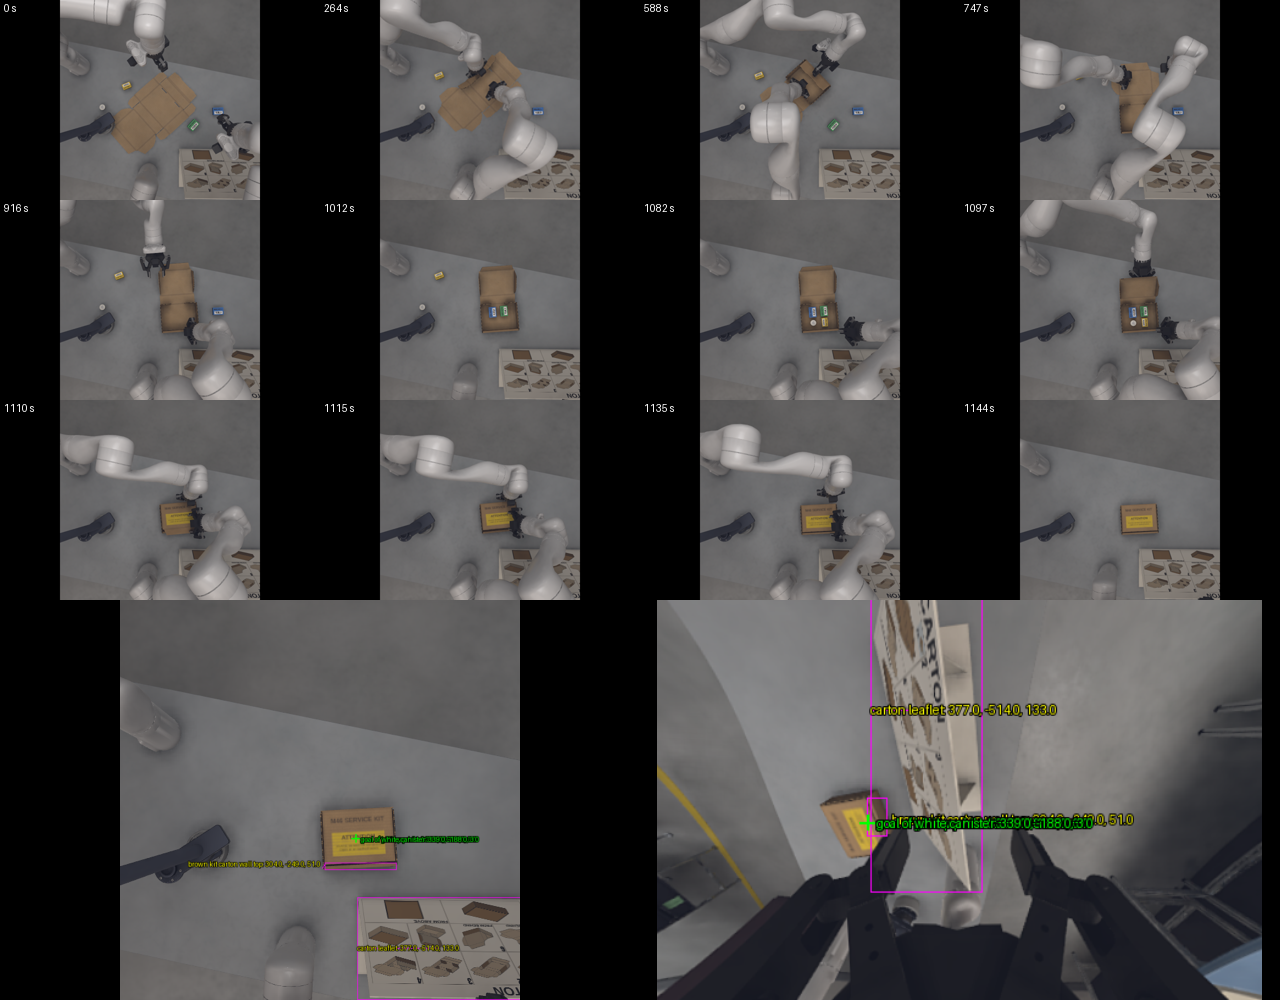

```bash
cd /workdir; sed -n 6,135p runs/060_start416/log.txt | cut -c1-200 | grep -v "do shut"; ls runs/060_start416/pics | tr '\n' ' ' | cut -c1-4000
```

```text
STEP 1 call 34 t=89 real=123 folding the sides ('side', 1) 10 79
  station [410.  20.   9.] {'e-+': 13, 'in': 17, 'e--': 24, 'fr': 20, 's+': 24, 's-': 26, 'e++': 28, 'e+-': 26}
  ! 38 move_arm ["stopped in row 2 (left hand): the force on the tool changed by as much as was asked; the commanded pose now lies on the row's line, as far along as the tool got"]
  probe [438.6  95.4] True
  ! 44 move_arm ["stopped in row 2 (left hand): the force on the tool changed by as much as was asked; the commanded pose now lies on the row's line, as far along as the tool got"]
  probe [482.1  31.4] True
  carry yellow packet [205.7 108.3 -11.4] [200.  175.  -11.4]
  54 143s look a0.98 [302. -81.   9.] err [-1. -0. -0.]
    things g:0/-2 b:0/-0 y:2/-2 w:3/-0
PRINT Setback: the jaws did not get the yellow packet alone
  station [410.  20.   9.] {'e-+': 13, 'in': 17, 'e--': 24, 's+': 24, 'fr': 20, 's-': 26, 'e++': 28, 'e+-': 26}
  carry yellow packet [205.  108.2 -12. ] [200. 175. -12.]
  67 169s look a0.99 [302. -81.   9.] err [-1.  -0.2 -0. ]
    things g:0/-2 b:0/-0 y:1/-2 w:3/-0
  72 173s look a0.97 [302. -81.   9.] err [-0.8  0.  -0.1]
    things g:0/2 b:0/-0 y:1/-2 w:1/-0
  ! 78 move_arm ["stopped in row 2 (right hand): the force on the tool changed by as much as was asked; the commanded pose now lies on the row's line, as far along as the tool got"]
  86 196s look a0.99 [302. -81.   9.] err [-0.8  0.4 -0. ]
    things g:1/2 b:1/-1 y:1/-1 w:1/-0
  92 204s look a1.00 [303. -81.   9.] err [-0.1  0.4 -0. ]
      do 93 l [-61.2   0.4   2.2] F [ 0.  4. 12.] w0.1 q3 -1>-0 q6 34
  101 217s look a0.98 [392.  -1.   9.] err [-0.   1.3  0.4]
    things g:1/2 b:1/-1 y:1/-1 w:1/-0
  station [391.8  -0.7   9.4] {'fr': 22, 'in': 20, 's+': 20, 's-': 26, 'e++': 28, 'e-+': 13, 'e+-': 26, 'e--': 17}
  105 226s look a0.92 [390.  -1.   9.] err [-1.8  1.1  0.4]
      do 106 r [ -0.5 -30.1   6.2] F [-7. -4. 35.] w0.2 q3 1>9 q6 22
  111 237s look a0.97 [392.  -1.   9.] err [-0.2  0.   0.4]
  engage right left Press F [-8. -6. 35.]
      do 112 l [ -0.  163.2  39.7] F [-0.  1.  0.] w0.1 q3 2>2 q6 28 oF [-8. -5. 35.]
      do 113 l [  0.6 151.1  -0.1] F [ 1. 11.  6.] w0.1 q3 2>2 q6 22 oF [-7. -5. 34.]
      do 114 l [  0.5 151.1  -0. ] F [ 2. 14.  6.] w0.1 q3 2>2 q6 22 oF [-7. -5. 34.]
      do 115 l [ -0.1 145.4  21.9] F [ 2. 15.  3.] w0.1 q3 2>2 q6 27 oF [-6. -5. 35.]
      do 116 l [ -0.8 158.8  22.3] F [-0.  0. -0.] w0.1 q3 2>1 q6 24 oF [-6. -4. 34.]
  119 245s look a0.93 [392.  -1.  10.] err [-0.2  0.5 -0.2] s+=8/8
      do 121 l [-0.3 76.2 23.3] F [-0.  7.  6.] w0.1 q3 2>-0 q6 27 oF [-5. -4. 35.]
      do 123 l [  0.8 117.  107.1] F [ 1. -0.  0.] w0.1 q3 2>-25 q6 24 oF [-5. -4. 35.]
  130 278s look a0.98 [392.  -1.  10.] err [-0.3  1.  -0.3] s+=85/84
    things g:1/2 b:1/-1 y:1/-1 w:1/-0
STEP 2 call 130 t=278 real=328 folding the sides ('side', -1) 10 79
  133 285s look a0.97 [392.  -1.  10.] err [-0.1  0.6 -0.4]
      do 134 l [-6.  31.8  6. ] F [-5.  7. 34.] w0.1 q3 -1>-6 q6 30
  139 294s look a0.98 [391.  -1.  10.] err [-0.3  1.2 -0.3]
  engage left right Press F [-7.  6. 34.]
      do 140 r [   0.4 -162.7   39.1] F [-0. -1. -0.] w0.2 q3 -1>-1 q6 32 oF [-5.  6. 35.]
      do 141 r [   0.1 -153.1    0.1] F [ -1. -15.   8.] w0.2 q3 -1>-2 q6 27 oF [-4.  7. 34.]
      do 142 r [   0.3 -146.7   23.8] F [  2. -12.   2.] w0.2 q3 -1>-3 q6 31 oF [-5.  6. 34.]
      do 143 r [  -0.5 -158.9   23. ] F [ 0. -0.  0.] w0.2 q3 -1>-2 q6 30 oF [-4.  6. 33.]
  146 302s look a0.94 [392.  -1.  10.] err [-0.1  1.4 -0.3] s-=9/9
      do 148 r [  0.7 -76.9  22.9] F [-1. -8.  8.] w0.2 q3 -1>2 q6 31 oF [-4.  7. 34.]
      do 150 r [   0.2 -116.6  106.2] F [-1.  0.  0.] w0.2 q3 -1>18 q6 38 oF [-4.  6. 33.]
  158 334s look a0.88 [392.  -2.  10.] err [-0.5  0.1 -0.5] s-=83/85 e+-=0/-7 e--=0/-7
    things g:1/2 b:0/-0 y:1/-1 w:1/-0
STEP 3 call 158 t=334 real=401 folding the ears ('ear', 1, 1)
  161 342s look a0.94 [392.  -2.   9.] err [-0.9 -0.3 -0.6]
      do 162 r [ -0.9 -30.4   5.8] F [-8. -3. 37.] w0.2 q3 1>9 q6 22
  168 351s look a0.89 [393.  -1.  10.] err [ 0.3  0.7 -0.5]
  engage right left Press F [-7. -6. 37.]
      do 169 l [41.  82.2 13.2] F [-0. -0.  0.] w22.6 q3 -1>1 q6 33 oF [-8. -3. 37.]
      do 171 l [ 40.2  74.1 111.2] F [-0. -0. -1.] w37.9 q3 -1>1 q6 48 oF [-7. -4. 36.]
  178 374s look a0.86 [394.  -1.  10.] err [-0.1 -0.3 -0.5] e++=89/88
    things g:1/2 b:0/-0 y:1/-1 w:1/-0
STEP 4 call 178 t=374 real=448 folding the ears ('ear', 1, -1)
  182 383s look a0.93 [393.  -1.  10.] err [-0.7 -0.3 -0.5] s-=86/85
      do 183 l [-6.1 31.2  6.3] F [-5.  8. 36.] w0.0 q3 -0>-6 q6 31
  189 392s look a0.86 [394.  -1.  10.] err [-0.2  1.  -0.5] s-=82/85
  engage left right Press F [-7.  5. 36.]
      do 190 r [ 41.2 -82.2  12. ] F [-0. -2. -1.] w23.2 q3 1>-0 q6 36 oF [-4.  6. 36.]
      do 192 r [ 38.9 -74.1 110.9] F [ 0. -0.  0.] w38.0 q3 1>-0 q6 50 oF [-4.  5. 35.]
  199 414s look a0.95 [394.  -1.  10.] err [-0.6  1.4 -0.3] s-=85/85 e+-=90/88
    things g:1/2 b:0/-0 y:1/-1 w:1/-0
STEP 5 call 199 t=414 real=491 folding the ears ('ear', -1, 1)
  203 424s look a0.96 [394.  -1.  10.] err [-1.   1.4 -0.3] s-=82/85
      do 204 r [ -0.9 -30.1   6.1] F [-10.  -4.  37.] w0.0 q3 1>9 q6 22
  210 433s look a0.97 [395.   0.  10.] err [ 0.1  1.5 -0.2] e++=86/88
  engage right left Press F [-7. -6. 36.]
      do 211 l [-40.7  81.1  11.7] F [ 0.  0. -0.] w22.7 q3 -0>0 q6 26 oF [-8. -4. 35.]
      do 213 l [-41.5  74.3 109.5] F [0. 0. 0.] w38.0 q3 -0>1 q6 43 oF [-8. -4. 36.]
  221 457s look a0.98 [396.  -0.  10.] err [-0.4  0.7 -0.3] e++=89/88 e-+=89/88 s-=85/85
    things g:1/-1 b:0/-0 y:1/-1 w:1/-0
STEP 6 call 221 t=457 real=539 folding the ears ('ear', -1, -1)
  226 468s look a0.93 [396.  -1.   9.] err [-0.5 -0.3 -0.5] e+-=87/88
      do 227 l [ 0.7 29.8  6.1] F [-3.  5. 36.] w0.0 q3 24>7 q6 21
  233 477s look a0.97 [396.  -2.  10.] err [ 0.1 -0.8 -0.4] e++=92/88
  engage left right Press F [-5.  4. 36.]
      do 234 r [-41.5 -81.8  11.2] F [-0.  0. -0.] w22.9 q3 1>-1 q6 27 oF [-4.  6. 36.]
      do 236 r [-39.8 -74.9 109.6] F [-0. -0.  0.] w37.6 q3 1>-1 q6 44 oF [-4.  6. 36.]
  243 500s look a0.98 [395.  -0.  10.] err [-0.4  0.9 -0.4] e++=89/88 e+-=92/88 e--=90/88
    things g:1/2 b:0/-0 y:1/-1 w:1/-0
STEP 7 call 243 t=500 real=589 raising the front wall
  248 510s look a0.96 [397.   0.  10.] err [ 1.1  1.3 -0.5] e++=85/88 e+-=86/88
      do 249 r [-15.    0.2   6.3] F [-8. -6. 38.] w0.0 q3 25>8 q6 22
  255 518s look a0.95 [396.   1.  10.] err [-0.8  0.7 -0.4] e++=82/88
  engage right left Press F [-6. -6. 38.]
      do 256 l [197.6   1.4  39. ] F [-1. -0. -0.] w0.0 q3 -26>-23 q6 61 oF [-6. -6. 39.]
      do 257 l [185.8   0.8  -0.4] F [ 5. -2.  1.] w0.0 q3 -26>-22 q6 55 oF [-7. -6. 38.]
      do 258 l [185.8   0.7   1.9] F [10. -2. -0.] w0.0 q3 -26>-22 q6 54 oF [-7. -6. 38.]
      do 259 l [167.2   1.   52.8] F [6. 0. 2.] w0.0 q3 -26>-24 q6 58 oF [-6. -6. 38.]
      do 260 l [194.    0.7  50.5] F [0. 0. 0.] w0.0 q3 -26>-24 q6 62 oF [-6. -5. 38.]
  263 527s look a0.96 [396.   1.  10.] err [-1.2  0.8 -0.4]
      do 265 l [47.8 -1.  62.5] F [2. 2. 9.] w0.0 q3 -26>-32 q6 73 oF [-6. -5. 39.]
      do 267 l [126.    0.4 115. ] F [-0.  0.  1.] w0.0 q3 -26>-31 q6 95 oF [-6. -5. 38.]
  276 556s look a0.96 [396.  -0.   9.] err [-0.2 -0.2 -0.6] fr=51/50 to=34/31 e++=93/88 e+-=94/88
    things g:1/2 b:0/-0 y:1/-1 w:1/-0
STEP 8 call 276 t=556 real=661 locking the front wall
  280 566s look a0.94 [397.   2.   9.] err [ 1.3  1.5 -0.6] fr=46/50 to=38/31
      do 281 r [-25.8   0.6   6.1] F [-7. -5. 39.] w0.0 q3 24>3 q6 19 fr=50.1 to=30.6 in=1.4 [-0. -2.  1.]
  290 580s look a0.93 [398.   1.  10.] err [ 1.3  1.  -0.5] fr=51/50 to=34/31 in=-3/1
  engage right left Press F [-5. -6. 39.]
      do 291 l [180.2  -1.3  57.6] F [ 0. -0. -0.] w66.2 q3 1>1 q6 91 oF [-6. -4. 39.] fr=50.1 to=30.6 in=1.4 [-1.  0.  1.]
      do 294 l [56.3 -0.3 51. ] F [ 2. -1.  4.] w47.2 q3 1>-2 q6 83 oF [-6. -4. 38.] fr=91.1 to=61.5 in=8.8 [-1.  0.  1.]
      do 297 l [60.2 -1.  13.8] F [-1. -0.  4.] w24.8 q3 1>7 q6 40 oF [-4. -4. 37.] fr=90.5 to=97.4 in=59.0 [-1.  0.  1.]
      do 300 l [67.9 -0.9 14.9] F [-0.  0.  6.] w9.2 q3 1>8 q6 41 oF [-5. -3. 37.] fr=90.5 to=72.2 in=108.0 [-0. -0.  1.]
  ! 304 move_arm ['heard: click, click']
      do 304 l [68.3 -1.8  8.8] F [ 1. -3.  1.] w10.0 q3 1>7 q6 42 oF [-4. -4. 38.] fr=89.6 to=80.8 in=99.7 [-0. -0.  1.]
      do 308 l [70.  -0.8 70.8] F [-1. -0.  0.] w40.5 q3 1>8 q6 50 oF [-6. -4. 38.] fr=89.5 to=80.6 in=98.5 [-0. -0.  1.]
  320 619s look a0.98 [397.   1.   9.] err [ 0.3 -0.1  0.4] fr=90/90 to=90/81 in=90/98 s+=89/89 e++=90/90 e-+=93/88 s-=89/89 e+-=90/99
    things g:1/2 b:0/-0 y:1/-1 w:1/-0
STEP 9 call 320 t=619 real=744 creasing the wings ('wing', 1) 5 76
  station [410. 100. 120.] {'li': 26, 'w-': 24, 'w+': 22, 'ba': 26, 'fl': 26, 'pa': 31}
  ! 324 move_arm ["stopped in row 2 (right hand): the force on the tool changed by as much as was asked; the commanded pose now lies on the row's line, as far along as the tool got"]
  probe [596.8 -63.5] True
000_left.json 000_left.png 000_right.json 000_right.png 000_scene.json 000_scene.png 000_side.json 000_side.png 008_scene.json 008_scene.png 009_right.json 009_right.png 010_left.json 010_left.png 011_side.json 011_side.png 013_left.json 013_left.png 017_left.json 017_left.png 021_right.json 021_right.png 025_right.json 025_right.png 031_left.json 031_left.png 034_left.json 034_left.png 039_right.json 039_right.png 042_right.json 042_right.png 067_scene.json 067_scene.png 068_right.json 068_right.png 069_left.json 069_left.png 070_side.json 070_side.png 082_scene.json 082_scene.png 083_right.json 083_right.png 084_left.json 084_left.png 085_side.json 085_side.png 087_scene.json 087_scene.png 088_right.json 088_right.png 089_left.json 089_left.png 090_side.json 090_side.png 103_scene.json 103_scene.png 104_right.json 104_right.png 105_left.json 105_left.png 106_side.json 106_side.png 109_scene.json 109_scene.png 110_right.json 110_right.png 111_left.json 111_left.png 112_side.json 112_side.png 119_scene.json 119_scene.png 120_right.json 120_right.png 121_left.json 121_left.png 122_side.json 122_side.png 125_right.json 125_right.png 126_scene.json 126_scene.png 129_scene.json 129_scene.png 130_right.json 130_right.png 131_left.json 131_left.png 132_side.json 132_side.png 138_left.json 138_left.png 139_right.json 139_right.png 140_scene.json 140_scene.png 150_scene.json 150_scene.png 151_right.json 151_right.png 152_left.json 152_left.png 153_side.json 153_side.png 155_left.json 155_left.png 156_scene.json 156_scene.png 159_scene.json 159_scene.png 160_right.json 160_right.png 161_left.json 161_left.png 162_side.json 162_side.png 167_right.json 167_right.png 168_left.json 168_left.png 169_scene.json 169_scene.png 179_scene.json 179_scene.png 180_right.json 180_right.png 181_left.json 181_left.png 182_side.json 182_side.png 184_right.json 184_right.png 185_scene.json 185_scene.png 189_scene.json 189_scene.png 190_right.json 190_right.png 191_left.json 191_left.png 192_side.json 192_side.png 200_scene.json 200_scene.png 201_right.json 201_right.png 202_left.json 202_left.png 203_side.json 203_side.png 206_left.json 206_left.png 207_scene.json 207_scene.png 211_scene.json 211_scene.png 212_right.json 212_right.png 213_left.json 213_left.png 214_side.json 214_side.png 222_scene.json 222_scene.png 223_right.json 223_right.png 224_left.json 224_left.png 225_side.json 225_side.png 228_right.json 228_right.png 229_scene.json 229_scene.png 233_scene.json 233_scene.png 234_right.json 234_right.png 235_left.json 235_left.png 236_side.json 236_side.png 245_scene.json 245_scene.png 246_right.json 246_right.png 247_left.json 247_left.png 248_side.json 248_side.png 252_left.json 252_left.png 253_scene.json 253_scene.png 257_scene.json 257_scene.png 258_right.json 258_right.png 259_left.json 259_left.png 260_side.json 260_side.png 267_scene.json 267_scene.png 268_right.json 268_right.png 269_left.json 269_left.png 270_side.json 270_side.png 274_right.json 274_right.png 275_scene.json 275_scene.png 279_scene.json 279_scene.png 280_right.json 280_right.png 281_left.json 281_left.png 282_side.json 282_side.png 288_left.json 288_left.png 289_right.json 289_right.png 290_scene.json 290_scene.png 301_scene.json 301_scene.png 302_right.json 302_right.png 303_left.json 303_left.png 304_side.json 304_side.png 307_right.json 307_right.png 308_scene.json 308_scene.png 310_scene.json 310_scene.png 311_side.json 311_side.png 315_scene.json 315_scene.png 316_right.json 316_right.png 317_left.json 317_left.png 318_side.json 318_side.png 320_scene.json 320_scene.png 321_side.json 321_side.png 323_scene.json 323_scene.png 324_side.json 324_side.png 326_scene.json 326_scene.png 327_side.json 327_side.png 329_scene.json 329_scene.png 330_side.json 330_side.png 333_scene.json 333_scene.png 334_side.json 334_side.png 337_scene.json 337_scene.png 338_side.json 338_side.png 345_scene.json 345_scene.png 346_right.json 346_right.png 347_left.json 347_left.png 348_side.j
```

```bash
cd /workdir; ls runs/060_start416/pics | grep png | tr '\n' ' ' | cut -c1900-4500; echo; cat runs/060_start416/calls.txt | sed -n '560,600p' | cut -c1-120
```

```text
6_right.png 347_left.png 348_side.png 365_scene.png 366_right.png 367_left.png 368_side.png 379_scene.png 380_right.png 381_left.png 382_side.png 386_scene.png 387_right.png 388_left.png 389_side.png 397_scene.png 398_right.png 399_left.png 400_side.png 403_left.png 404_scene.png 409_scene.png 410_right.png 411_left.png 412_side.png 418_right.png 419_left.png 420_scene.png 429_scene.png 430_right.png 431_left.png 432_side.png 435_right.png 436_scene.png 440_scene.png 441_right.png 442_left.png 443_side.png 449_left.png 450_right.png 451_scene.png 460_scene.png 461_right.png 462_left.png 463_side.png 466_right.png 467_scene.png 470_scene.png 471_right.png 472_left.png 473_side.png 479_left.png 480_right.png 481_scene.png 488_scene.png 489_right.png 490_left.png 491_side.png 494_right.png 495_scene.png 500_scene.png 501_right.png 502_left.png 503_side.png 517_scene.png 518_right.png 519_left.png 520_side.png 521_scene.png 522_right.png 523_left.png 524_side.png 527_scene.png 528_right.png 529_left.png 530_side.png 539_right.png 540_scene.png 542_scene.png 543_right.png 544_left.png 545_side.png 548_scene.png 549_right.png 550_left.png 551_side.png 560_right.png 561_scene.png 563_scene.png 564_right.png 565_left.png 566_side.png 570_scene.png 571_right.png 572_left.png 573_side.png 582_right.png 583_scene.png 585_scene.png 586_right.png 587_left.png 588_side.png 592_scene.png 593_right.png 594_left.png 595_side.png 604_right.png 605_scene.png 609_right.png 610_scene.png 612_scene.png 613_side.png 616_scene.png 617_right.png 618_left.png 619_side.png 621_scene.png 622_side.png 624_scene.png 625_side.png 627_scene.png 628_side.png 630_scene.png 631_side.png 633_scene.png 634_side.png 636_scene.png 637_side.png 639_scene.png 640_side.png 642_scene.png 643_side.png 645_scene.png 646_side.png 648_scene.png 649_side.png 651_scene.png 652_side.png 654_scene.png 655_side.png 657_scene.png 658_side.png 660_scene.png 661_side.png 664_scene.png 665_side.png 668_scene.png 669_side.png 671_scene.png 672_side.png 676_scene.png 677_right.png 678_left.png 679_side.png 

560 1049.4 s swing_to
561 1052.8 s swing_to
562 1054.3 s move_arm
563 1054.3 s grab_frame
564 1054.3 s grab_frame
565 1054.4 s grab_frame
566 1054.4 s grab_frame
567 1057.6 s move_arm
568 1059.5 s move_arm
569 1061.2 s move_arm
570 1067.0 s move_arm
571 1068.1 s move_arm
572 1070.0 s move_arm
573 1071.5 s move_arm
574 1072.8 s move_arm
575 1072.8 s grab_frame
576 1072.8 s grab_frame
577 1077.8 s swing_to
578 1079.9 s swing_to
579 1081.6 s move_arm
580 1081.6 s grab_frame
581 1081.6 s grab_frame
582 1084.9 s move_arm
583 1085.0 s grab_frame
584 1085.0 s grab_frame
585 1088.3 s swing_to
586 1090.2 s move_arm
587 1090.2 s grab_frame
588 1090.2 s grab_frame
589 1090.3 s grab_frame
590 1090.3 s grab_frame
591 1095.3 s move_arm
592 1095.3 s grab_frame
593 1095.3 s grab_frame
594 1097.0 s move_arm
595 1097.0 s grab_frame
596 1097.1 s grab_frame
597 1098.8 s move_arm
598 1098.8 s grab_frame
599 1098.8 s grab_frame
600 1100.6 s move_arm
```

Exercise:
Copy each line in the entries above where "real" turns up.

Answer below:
STEP 1 call 34 t=89 real=123 folding the sides ('side', 1) 10 79
STEP 2 call 130 t=278 real=328 folding the sides ('side', -1) 10 79
STEP 3 call 158 t=334 real=401 folding the ears ('ear', 1, 1)
STEP 4 call 178 t=374 real=448 folding the ears ('ear', 1, -1)
STEP 5 call 199 t=414 real=491 folding the ears ('ear', -1, 1)
STEP 6 call 221 t=457 real=539 folding the ears ('ear', -1, -1)
STEP 7 call 243 t=500 real=589 raising the front wall
STEP 8 call 276 t=556 real=661 locking the front wall
STEP 9 call 320 t=619 real=744 creasing the wings ('wing', 1) 5 76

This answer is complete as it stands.